Real Rhapsody In Blue

As a child, Julian Asher had a theory about the symphony concerts he attended with his parents. "I thought they turned down the lights so you could see the colors better," he says, describing the "Fantasia"-like scenes that danced before his eyes. Asher wasn't hallucinating. He's a synesthete--a rare person for whom one type of sensory input (such as hearing music) evokes an additional one (such as seeing colors). In Asher's ever-shifting vision, violins appear as a rich burgundy, pianos a deep royal purple and cellos "the mellow gold of liquid honey."

It wasn't until Asher began studying neuroscience at Harvard six years ago that he learned there was a name for this phenomenon--synesthesia, from the Greek roots syn (together) and aesthesis (perception). Almost any two senses can be combined. Sights can have sounds, sounds can have tastes and, more commonly, black-and-white numbers and letters can appear colored. For Patricia Lynne Duffy, author of "Blue Cats and Chartreuse Kittens," five plus two equals green: her color for seven. Sound crazy? For most of the last century, scientists dismissed synesthesia as the product of overactive imaginations. But in recent years they've done an abrupt about-face, not only using modern technology to show that it's real but also studying it for clues to the brain's creativity. "Synesthesia is not a mere curiosity," says retired neurologist Richard Cytowic, who helped spur the current interest. "It's a window into an enormous expanse of the mind."

Scientists have devised ingenious tests to prove that synesthetes didn't simply invent their unusual associations. In a 2001 study, Dr. V. S. Ramachandran and Edward Hubbard of the University of California, San Diego, showed volunteers a display of black-and-white digital 2s hidden among 5s (illustration). Most people took several seconds to find all the 2s. To synesthetes, they popped out immediately in contrasting colors. "This proves that it's a real perceptual phenomenon," says Ramachandran. Brain scans are confirming the findings. At a Society for Neuroscience meeting in New Orleans two weeks ago, Colin Blakemore and Megan Steven of Oxford University showed that a key color-processing region of the brain really is being activated in one synesthete who says he sees colors when he hears certain words. "What makes this interesting is that he's been blind for 10 years," says Steven.

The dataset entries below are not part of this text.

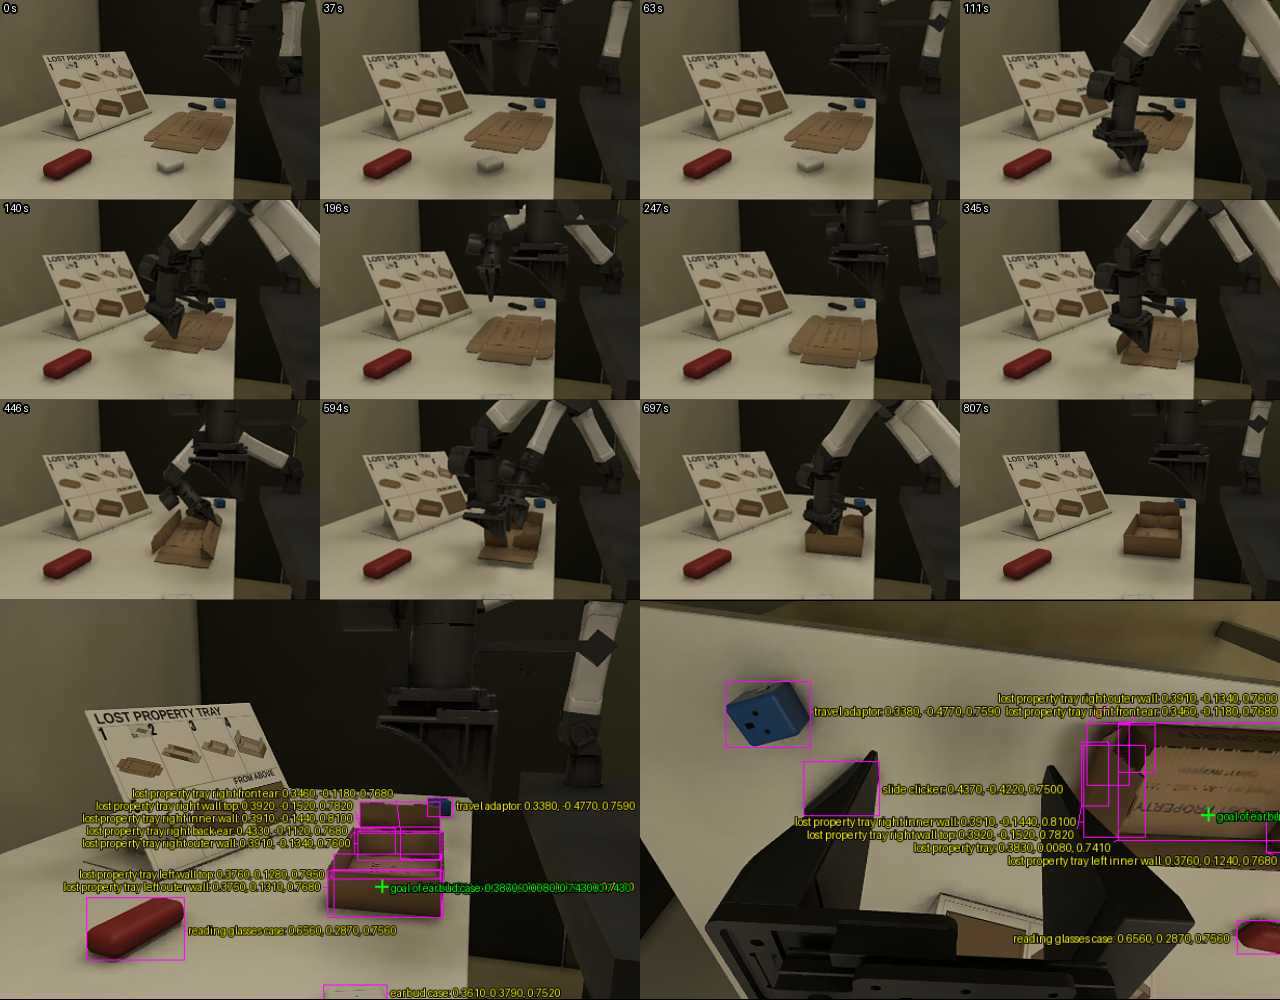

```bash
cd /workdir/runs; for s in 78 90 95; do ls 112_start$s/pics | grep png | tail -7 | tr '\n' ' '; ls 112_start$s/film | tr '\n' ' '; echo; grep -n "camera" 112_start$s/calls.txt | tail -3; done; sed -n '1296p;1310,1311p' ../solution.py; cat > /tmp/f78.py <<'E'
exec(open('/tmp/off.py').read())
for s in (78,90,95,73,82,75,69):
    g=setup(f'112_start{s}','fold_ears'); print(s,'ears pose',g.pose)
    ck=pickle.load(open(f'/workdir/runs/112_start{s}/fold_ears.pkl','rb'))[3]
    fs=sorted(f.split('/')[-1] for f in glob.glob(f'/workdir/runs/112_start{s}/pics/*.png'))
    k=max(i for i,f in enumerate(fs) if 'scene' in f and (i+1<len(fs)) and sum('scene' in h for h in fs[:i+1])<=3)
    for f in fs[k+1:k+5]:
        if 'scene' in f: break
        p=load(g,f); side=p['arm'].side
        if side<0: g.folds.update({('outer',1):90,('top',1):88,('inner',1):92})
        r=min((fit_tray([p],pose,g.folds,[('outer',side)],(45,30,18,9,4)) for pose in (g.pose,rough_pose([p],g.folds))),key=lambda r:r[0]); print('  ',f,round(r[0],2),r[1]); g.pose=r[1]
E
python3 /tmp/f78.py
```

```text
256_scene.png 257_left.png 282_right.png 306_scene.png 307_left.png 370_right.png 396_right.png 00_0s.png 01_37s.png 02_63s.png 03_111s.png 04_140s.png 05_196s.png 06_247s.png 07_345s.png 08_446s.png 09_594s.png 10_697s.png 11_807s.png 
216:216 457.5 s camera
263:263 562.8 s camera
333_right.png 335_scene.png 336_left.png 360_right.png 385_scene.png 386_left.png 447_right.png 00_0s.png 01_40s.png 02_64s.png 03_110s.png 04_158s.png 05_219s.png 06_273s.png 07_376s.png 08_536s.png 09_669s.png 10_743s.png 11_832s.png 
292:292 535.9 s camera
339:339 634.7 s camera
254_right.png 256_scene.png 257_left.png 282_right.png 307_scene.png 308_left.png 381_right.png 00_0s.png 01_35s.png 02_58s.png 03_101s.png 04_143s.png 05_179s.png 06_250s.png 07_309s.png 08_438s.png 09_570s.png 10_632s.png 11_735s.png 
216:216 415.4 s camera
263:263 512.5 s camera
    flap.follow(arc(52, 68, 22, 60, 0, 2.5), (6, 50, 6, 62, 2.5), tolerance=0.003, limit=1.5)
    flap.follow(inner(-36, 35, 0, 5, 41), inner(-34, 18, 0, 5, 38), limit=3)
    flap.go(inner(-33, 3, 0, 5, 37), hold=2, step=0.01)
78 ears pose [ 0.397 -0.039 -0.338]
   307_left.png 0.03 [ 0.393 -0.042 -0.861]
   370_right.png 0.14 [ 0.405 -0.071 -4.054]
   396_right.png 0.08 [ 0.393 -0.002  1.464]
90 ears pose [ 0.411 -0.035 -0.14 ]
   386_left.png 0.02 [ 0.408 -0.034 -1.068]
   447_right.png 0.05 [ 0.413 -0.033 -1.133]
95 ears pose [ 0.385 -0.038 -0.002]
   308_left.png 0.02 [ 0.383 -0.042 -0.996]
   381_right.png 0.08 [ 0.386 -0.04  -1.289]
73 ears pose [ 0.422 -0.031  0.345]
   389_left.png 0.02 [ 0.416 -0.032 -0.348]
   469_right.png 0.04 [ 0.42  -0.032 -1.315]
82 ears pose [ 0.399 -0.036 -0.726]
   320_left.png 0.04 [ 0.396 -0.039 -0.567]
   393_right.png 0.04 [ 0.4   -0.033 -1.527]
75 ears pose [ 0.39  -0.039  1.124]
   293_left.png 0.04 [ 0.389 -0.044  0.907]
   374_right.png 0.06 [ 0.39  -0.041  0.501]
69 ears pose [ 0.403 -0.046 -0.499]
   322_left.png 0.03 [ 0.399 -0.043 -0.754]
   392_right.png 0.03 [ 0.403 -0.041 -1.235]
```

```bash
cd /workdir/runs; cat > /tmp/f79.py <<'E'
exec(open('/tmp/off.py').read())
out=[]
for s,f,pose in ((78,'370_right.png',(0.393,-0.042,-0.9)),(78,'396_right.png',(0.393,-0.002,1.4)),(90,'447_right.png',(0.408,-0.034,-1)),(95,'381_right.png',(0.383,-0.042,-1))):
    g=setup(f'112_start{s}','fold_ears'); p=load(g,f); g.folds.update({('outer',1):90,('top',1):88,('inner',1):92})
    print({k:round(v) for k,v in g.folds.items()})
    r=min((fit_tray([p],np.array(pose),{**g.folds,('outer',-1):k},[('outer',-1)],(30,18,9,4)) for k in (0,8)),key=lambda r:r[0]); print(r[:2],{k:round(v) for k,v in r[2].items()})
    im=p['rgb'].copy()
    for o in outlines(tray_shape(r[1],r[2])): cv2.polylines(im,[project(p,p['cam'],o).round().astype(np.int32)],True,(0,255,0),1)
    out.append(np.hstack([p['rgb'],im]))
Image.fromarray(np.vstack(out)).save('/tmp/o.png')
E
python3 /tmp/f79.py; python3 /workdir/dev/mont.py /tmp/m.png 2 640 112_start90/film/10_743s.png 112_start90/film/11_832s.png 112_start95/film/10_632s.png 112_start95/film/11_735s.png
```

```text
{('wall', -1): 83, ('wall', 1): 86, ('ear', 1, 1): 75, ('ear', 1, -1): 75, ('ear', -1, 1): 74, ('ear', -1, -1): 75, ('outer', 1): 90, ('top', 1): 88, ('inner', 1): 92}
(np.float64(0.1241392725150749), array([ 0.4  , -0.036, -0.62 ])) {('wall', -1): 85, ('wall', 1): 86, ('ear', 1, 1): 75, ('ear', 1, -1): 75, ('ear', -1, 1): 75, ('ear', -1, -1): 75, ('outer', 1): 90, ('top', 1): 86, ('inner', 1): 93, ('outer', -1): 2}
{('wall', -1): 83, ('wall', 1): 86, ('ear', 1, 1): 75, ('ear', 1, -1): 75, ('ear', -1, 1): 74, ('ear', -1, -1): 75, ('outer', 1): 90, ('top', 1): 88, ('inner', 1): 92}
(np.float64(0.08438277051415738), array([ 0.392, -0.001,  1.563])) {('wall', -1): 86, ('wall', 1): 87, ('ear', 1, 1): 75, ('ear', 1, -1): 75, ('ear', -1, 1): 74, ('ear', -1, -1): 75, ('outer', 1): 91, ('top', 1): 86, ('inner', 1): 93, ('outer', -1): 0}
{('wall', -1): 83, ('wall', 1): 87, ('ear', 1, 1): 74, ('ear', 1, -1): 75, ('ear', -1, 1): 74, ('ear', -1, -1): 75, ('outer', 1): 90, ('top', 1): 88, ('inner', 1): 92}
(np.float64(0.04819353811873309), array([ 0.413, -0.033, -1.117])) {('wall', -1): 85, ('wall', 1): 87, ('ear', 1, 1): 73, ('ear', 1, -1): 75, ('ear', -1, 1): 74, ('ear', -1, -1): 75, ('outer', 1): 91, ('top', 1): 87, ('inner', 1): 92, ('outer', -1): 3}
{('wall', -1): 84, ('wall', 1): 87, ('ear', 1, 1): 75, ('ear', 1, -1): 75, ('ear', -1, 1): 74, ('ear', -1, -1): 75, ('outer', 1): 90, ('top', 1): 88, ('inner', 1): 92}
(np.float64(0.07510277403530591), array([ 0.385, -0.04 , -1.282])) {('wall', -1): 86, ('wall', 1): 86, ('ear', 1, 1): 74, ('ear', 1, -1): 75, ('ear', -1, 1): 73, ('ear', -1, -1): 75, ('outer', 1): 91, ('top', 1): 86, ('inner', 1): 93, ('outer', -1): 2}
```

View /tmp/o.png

Why do people develop synesthesia? The truth is that no one knows. But scientists at Rockefeller and Cambridge universities are hunting for genes that may help unravel the mystery. Synesthetes may have unusually dense connections between sensory regions of the brain (the most common forms of synesthesia involve adjacent brain areas)--or perhaps their brains activate connections that are usually inhibited. Similar connections must exist in most of us. How else can we explain the temporary synesthesia that people experience on hallucinogenic drugs like LSD? "People don't suddenly grow new neural connections in half an hour," says Peter Grossenbacher, head of the Consciousness Laboratory at Naropa University in Boulder, Colo.

The implications are dramatic. It is possible that most of us not only have these connections but use them regularly, although at such a low level that we don't realize it consciously. After all, we describe subzero weather as "bitter" cold, while a taste like cheddar cheese may be "sharp" and a color like hot pink "loud." "Maybe metaphor, abstract thought and synesthesia all have a similar neural basis," says Ramachandran. Clearly, synesthesia is related to creativity. A new survey by Grossenbacher found that out of 84 synesthetes, 26 were professional artists, writers or musicians, and 44, serious amateurs. "Synesthesia for them is part and parcel of what ends up being a more expressive life," he says.

For artist Carol Steen, who paints the music she sees, it's also answered more prosaic questions, like: which type of recording produces richer sound--CD or vinyl? "Vinyl," she says. "The colors are more beautiful, as if someone gave them an extra shine." End of debate--the eyes have it.